Theater Review - Carnival of souls - Liliom

Liliom at 7 Stages Back Stage Theater

A hundred years ago, carnival carousels were hotbeds of glamour and flirtation, or so the 1909 drama Liliom would have us believe. Produced by New York’s Flying Carpet Theatre at 7 Stages, Ferenc Molnar’s play evokes a time when a “love ‘em and leave ‘em” guy like Liliom (Matthew Seidman), a carnival barker and carousel operator, could be a kind of bad-boy sex symbol. How the status of the carny has fallen.

Liliom offers an eccentric portrayal of female devotion in spite of masculine brutality. The play opens after Julie (Hilda Seidman), a young serving girl, takes a ride on Liliom’s carousel, and their casual contact leads both of them to quit their jobs and get married.

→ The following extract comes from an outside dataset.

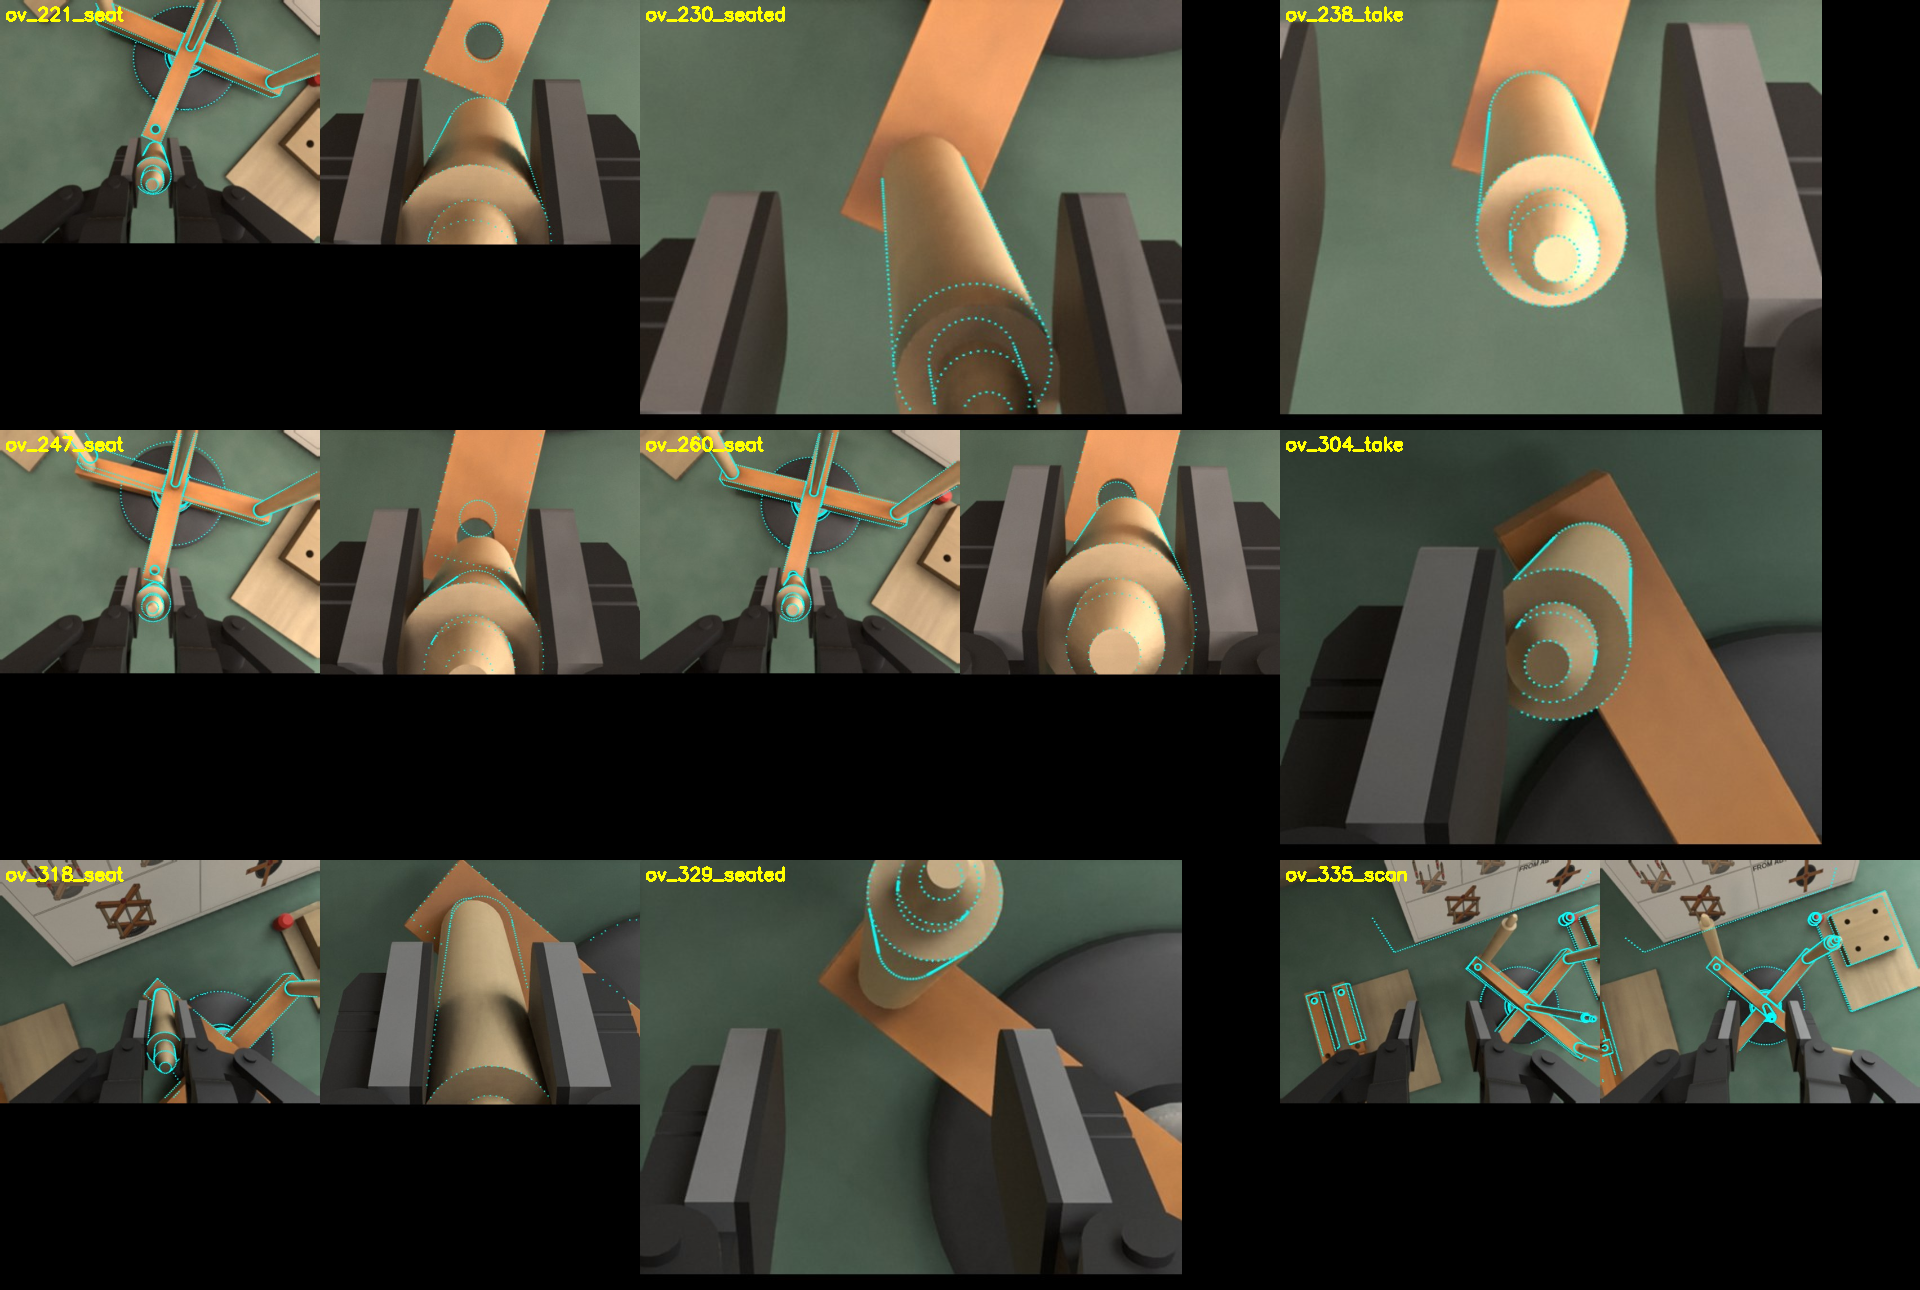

It’s more complex than love at first sight, though, since Liliom bristles at the prospect of taking a conventional job, despite Julie’s unhappiness. The couple suffers the domestic blahs until Liliom attempts a daring robbery in a thrilling sequence.

Last year, Flying Carpet presented The Mystery of Chung Ling Soo, an ingenious original tale of a Houdini-era illusionist. The company clearly grooves on the kind of old-fashioned stage effects and choreography that fires the imagination. Liliom, however, proves a little obstinate for this troupe’s brand of stripped-down spectacle. As a vintage text (Molnar’s play inspired the Rodgers and Hammerstein musical Carousel), Liliom proves both solid and stodgy, being well-grounded in the details of lower-class Budapest but hampered by a slow, repetitive first act. Some mannered, artificial acting in the opening night performance didn’t help.

Liliom improves significantly in the second act as a supernatural element provides a fascinating payoff to the feel-bad dreariness of the play’s earlier portion. Director Adam Koplan achieves some marvelous effects, like the wordless choreography that simulates circus acts, shooting galleries and other attractions on the midway. The set’s billowing tent sinks to the floor and evokes an ethereal cloudscape in the second act. Michael McQuilken’s live music is moody and contemporary, sort of like a soundtrack composed by Lou Reed.

The thought-provoking twists of Liliom’s second half, including a final image of delicate loveliness, go a long way to redeem the limitations of the first act. In Liliom’s vision of the carnival, merry-go-rounds have never seemed less merry.

Liliom. Through Aug. 27. $15-$20. Wed.-Sat., 8 p.m.; Sun., 2 p.m. 7 Stages Back Stage Theater, 1105 Euclid Ave. 404-523-7647. www.7stages.org.